Damos una ligera curvatura a la zanja para que la mayor parte del agua capturada fluya hacia el árbol. La tierra retirada la colocamos, aguas abajo del árbol, en paralelo a la zanja, de este modo, cuando caiga la hoja, se acumulará ahí, ayudando a la formación de suelo.


Finalmente, colocamos en el interior de la zanja, algo de materia orgánica (paja en este caso, pero tambien valdría restos de alfalfa seca, estiércol, hojas o lo que haya más a mano) para que absorva el agua y reduzca la evaporación.


Esperamos que con la lluvia que está cayendo en estos momentos, empiece a notarse su efecto.

viernes, 27 de abril de 2012

Finales de Abril

Parecía que la primavera se despertaba perezosa este año, de hecho aun hace bastante frío por la noche, pero el reciente aumento de las temperaturas junto a las últimas lluvias están reactivando la vida allà donde miremos.

Los primeros árboles, plantados a primeros de marzo al lado del huerto están brotando generosamente, el manzano incluso nos ha dado una grata sorpresa en forma de flores.

El ciruelo, un poco más perezoso ha tardado un poco más en brotar, pero ya deja ver las primeras hojas.


Los árboles que formarán el bosque frutal fueron plantados a finales de marzo, muestran signos evidentes de haber arraigado correctamente, la mayoría de ellos están abriendo las yemas y los cerezos o guindos sacados del terreno, floreciendo.

 
Detalle de las hojas de la higuera

Ciruelo sungold
Detalle de los primeros brotes

Azufaifo
Brotes de nashi
Alrededor de la balsa de riego, plantamos unos cuantos tamarices o tarajes, arbolitos de ribera que son muy útiles para formar setos. Primero los enraizamos en la terraza, en cubos con agua y un poco de sustrato, una vez enraizados, los plantamos en grupos de 4 o 5 y hace unos días que están empezando algunos a echar hojas.

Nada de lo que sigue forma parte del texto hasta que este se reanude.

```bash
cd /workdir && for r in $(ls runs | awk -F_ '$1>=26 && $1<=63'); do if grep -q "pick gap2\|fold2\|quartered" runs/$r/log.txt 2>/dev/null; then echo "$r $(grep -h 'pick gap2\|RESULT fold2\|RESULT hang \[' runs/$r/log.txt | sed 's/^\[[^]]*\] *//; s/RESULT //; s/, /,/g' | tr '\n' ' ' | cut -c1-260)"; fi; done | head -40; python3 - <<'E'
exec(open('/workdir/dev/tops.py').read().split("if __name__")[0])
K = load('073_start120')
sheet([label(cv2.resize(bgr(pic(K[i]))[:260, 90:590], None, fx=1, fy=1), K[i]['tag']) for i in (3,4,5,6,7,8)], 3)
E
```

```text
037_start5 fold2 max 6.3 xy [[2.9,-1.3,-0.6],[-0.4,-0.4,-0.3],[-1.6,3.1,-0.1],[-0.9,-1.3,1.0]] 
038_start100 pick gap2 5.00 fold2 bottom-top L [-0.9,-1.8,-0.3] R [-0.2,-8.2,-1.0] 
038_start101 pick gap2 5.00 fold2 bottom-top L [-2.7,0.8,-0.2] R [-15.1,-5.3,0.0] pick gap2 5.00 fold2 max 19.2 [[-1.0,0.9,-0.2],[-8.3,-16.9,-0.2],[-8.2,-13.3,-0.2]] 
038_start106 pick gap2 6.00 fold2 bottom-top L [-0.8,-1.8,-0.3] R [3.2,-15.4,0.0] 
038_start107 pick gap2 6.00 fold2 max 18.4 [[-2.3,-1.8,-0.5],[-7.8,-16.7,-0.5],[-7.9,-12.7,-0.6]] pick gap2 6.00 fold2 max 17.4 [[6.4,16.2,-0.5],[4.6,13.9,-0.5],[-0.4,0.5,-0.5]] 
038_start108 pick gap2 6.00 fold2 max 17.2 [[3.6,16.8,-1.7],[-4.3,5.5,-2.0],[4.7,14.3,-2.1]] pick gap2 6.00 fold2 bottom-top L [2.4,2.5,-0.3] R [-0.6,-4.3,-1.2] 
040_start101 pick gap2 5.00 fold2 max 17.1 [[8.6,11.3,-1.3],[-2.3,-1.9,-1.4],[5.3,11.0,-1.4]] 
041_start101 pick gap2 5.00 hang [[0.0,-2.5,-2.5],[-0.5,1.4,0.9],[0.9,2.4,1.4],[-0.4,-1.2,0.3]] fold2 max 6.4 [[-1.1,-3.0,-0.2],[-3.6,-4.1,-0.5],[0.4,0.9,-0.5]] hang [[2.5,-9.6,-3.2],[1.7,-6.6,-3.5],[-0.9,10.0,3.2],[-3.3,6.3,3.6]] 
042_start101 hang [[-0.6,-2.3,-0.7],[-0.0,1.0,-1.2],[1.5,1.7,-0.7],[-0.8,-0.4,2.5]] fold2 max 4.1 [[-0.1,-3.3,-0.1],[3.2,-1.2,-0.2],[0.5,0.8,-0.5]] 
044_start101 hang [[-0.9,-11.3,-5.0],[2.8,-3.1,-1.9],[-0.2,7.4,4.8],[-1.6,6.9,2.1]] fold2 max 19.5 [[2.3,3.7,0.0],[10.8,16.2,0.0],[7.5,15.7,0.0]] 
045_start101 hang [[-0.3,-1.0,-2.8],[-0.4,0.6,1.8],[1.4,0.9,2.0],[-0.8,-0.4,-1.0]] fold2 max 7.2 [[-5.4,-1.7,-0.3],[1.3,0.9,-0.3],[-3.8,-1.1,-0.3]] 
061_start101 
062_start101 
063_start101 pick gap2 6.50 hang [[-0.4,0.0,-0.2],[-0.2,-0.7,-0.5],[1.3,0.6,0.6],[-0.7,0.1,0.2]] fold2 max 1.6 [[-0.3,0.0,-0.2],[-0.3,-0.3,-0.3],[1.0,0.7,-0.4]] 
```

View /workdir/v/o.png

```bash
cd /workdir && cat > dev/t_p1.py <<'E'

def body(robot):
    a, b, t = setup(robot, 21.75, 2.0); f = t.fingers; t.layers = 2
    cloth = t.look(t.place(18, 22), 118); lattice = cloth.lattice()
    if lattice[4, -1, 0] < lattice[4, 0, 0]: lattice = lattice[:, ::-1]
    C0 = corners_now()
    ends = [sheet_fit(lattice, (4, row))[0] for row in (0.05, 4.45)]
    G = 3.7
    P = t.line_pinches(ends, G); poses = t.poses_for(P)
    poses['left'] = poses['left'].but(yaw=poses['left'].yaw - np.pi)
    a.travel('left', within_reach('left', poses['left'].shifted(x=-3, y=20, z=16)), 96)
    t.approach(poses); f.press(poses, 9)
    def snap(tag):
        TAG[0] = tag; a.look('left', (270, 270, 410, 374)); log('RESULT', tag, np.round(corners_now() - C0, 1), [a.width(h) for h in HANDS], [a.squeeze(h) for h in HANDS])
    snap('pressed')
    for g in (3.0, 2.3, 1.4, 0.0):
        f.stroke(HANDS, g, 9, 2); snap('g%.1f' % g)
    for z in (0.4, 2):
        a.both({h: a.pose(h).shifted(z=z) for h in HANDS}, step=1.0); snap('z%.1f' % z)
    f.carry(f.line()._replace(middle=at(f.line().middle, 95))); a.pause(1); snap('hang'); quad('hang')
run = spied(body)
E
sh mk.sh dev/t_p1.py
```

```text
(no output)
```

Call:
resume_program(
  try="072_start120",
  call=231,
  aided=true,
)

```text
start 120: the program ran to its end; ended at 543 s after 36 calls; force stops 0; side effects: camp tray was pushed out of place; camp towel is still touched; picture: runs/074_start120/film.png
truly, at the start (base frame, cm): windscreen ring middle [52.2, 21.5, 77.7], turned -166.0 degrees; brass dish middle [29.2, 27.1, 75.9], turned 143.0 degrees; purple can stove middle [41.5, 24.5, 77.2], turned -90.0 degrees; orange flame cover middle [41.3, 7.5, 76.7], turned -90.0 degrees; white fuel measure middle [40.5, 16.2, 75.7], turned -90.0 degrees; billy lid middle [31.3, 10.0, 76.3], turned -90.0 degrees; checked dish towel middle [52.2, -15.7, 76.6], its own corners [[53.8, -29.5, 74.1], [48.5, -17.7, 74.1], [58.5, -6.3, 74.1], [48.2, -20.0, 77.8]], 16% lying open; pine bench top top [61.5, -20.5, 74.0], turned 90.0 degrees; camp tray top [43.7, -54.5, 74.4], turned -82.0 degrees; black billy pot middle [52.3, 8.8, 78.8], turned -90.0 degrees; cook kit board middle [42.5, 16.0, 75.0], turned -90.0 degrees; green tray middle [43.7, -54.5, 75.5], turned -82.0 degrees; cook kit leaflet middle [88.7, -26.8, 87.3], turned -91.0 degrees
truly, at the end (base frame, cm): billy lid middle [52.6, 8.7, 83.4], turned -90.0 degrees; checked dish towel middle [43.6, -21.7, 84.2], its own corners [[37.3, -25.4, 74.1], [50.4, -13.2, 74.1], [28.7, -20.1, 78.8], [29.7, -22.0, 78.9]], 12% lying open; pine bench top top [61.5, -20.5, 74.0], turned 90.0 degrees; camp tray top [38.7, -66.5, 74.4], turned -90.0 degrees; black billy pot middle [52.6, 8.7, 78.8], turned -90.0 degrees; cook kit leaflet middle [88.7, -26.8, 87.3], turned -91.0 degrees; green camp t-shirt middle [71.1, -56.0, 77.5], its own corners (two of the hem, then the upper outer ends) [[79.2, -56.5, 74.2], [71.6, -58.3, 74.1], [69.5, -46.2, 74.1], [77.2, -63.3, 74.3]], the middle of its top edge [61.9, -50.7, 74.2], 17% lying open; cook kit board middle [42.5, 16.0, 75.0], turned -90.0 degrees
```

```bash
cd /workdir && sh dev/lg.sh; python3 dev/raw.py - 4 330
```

Las piedras actuan como reserva de calor, aminorando las fluctuaciones de temperatura entre el día y la noche, a parte de servir para señalizar la localización de los árboles entre la maleza.


Y ya que hablamos de la balsa, las últimas lluvias empezaron a llenarla, pero gracias a la pericia de nuestro vecino Juan (con quien compartimos el agua) que escarbando encontró la surgencia, ahora está prácticamente llena.

Por el momento, parece que tendremos el riego asegurado.
La parte de abajo de la balsa se encuentra normalmente saturada de agua y el suelo es muy arcilloso, lo que la hace impracticable para cultivar, pero óptima para favorecer la implantación de un humedal que será un buen refugio para anfibios que podrán alimentarse de los bichos del huerto.

Siguiendo el principio permacultural de usar soluciones lentas y pequeñas, hemos excavado una primera pequeña charca. A medida que vayamos observando el flujo del agua iremos ampliando o excavando otras hasta cubrir toda la zona con un sistema de charcas intercomunicadas que darán vida y diversidad al espacio.

Fue excavada ayer y hoy se encuentra mucho más llena, en los próximos días iremos viendo como se comporta.